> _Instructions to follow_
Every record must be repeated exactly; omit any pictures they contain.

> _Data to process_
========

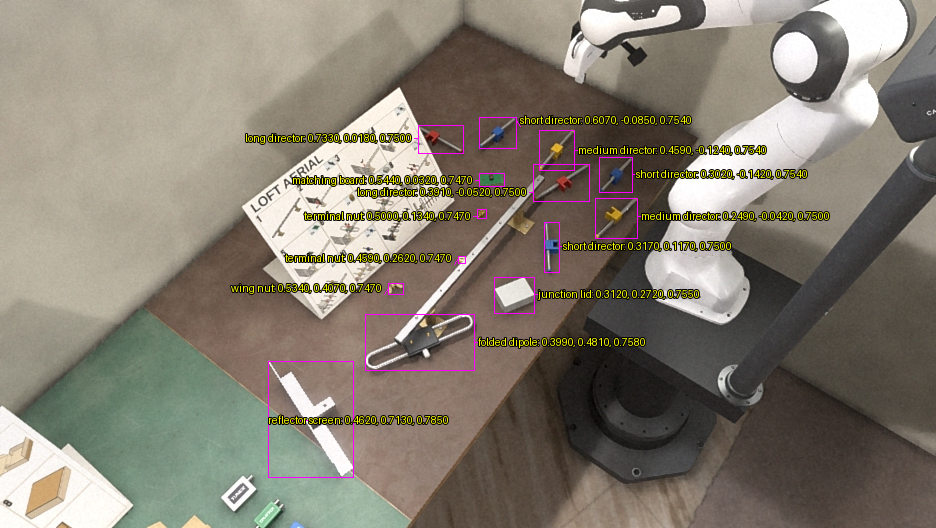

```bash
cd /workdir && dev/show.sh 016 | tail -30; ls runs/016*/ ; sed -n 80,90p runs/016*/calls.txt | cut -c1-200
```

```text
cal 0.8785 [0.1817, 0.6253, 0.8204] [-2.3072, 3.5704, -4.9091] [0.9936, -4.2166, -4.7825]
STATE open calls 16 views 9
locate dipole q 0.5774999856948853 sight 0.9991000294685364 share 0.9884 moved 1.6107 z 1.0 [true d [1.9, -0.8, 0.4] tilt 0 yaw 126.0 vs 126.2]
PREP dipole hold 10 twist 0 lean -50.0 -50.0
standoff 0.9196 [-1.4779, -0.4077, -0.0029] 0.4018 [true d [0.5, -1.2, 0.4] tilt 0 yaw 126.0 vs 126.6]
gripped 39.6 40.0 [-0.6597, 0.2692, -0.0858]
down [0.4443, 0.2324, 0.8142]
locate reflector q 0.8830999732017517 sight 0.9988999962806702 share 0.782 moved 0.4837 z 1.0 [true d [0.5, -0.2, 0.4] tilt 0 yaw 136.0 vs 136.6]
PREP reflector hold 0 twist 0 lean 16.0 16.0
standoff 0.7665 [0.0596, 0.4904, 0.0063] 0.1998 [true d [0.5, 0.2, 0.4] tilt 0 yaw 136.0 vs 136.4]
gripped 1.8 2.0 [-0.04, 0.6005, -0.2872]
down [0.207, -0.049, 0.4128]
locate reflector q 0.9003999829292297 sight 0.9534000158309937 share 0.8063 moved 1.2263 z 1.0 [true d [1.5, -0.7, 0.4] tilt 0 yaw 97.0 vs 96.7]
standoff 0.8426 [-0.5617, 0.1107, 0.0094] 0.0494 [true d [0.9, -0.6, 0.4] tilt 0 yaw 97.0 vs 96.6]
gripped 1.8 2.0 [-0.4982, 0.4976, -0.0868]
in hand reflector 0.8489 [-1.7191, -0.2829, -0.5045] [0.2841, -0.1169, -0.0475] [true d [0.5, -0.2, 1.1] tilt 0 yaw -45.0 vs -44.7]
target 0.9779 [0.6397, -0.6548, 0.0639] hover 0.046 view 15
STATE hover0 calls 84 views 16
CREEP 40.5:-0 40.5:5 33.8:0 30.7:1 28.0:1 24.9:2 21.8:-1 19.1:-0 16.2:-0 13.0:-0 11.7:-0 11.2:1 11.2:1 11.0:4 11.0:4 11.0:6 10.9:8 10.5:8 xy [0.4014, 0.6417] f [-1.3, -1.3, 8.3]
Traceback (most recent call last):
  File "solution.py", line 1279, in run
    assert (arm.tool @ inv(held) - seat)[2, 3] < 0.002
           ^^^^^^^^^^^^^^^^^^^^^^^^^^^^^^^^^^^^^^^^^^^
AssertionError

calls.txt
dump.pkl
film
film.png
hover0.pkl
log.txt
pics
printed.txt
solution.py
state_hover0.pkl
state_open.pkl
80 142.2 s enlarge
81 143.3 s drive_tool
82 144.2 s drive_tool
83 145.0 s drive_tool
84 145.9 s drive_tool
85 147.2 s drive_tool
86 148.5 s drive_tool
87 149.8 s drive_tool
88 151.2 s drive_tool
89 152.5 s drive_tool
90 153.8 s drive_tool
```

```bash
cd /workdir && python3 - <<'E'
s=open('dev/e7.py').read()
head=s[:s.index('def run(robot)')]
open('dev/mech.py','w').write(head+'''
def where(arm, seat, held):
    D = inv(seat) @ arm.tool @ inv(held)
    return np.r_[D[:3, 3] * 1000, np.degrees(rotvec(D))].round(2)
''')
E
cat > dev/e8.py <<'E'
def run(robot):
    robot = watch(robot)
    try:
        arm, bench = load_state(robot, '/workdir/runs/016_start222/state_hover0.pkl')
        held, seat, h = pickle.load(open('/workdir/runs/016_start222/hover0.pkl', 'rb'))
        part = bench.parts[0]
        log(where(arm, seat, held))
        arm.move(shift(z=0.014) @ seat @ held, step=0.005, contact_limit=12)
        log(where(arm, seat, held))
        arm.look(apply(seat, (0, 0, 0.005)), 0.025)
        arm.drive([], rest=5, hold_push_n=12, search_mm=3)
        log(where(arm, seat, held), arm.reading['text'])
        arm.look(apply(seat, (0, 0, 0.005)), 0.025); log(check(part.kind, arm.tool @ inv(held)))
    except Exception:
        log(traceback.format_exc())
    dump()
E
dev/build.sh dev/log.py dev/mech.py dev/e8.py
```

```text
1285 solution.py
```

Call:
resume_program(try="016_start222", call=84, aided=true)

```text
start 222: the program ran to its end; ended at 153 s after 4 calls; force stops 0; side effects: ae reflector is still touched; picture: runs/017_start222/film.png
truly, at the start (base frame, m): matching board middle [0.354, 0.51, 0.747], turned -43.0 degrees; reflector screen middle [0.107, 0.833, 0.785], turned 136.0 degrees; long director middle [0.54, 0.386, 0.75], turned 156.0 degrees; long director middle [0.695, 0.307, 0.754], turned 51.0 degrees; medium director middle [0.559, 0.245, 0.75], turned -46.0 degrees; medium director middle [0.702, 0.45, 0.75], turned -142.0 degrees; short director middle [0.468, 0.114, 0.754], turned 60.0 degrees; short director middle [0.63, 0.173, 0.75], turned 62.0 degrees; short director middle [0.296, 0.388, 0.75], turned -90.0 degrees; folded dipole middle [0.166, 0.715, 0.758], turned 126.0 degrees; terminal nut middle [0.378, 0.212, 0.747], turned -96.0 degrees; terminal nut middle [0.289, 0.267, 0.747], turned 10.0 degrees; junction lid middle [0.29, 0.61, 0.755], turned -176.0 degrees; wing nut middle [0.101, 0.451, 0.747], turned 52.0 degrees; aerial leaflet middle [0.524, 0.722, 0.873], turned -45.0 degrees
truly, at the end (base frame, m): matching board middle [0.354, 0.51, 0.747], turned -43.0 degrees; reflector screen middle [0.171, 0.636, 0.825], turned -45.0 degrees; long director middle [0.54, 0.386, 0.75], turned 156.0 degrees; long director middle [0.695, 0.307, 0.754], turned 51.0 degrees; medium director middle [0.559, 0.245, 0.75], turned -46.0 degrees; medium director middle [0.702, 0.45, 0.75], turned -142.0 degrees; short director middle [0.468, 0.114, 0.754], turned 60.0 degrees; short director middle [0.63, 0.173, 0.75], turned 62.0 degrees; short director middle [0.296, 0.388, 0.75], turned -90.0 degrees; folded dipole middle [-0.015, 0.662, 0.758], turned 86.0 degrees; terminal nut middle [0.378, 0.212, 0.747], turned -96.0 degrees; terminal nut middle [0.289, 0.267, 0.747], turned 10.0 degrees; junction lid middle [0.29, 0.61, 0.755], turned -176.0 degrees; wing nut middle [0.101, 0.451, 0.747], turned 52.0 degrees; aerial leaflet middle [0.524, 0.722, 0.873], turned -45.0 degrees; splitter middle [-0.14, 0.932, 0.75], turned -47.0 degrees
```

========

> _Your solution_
```bash
cd /workdir && dev/show.sh 016 | tail -30; ls runs/016*/ ; sed -n 80,90p runs/016*/calls.txt | cut -c1-200
```

```text
cal 0.8785 [0.1817, 0.6253, 0.8204] [-2.3072, 3.5704, -4.9091] [0.9936, -4.2166, -4.7825]
STATE open calls 16 views 9
locate dipole q 0.5774999856948853 sight 0.9991000294685364 share 0.9884 moved 1.6107 z 1.0 [true d [1.9, -0.8, 0.4] tilt 0 yaw 126.0 vs 126.2]
PREP dipole hold 10 twist 0 lean -50.0 -50.0
standoff 0.9196 [-1.4779, -0.4077, -0.0029] 0.4018 [true d [0.5, -1.2, 0.4] tilt 0 yaw 126.0 vs 126.6]
gripped 39.6 40.0 [-0.6597, 0.2692, -0.0858]
down [0.4443, 0.2324, 0.8142]
locate reflector q 0.8830999732017517 sight 0.9988999962806702 share 0.782 moved 0.4837 z 1.0 [true d [0.5, -0.2, 0.4] tilt 0 yaw 136.0 vs 136.6]
PREP reflector hold 0 twist 0 lean 16.0 16.0
standoff 0.7665 [0.0596, 0.4904, 0.0063] 0.1998 [true d [0.5, 0.2, 0.4] tilt 0 yaw 136.0 vs 136.4]
gripped 1.8 2.0 [-0.04, 0.6005, -0.2872]
down [0.207, -0.049, 0.4128]
locate reflector q 0.9003999829292297 sight 0.9534000158309937 share 0.8063 moved 1.2263 z 1.0 [true d [1.5, -0.7, 0.4] tilt 0 yaw 97.0 vs 96.7]
standoff 0.8426 [-0.5617, 0.1107, 0.0094] 0.0494 [true d [0.9, -0.6, 0.4] tilt 0 yaw 97.0 vs 96.6]
gripped 1.8 2.0 [-0.4982, 0.4976, -0.0868]
in hand reflector 0.8489 [-1.7191, -0.2829, -0.5045] [0.2841, -0.1169, -0.0475] [true d [0.5, -0.2, 1.1] tilt 0 yaw -45.0 vs -44.7]
target 0.9779 [0.6397, -0.6548, 0.0639] hover 0.046 view 15
STATE hover0 calls 84 views 16
CREEP 40.5:-0 40.5:5 33.8:0 30.7:1 28.0:1 24.9:2 21.8:-1 19.1:-0 16.2:-0 13.0:-0 11.7:-0 11.2:1 11.2:1 11.0:4 11.0:4 11.0:6 10.9:8 10.5:8 xy [0.4014, 0.6417] f [-1.3, -1.3, 8.3]
Traceback (most recent call last):
  File "solution.py", line 1279, in run
    assert (arm.tool @ inv(held) - seat)[2, 3] < 0.002
           ^^^^^^^^^^^^^^^^^^^^^^^^^^^^^^^^^^^^^^^^^^^
AssertionError

calls.txt
dump.pkl
film
film.png
hover0.pkl
log.txt
pics
printed.txt
solution.py
state_hover0.pkl
state_open.pkl
80 142.2 s enlarge
81 143.3 s drive_tool
82 144.2 s drive_tool
83 145.0 s drive_tool
84 145.9 s drive_tool
85 147.2 s drive_tool
86 148.5 s drive_tool
87 149.8 s drive_tool
88 151.2 s drive_tool
89 152.5 s drive_tool
90 153.8 s drive_tool
```

```bash
cd /workdir && python3 - <<'E'
s=open('dev/e7.py').read()
head=s[:s.index('def run(robot)')]
open('dev/mech.py','w').write(head+'''
def where(arm, seat, held):
    D = inv(seat) @ arm.tool @ inv(held)
    return np.r_[D[:3, 3] * 1000, np.degrees(rotvec(D))].round(2)
''')
E
cat > dev/e8.py <<'E'
def run(robot):
    robot = watch(robot)
    try:
        arm, bench = load_state(robot, '/workdir/runs/016_start222/state_hover0.pkl')
        held, seat, h = pickle.load(open('/workdir/runs/016_start222/hover0.pkl', 'rb'))
        part = bench.parts[0]
        log(where(arm, seat, held))
        arm.move(shift(z=0.014) @ seat @ held, step=0.005, contact_limit=12)
        log(where(arm, seat, held))
        arm.look(apply(seat, (0, 0, 0.005)), 0.025)
        arm.drive([], rest=5, hold_push_n=12, search_mm=3)
        log(where(arm, seat, held), arm.reading['text'])
        arm.look(apply(seat, (0, 0, 0.005)), 0.025); log(check(part.kind, arm.tool @ inv(held)))
    except Exception:
        log(traceback.format_exc())
    dump()
E
dev/build.sh dev/log.py dev/mech.py dev/e8.py
```

```text
1285 solution.py
```

Call:
resume_program(try="016_start222", call=84, aided=true)

```text
start 222: the program ran to its end; ended at 153 s after 4 calls; force stops 0; side effects: ae reflector is still touched; picture: runs/017_start222/film.png
truly, at the start (base frame, m): matching board middle [0.354, 0.51, 0.747], turned -43.0 degrees; reflector screen middle [0.107, 0.833, 0.785], turned 136.0 degrees; long director middle [0.54, 0.386, 0.75], turned 156.0 degrees; long director middle [0.695, 0.307, 0.754], turned 51.0 degrees; medium director middle [0.559, 0.245, 0.75], turned -46.0 degrees; medium director middle [0.702, 0.45, 0.75], turned -142.0 degrees; short director middle [0.468, 0.114, 0.754], turned 60.0 degrees; short director middle [0.63, 0.173, 0.75], turned 62.0 degrees; short director middle [0.296, 0.388, 0.75], turned -90.0 degrees; folded dipole middle [0.166, 0.715, 0.758], turned 126.0 degrees; terminal nut middle [0.378, 0.212, 0.747], turned -96.0 degrees; terminal nut middle [0.289, 0.267, 0.747], turned 10.0 degrees; junction lid middle [0.29, 0.61, 0.755], turned -176.0 degrees; wing nut middle [0.101, 0.451, 0.747], turned 52.0 degrees; aerial leaflet middle [0.524, 0.722, 0.873], turned -45.0 degrees
truly, at the end (base frame, m): matching board middle [0.354, 0.51, 0.747], turned -43.0 degrees; reflector screen middle [0.171, 0.636, 0.825], turned -45.0 degrees; long director middle [0.54, 0.386, 0.75], turned 156.0 degrees; long director middle [0.695, 0.307, 0.754], turned 51.0 degrees; medium director middle [0.559, 0.245, 0.75], turned -46.0 degrees; medium director middle [0.702, 0.45, 0.75], turned -142.0 degrees; short director middle [0.468, 0.114, 0.754], turned 60.0 degrees; short director middle [0.63, 0.173, 0.75], turned 62.0 degrees; short director middle [0.296, 0.388, 0.75], turned -90.0 degrees; folded dipole middle [-0.015, 0.662, 0.758], turned 86.0 degrees; terminal nut middle [0.378, 0.212, 0.747], turned -96.0 degrees; terminal nut middle [0.289, 0.267, 0.747], turned 10.0 degrees; junction lid middle [0.29, 0.61, 0.755], turned -176.0 degrees; wing nut middle [0.101, 0.451, 0.747], turned 52.0 degrees; aerial leaflet middle [0.524, 0.722, 0.873], turned -45.0 degrees; splitter middle [-0.14, 0.932, 0.75], turned -47.0 degrees
```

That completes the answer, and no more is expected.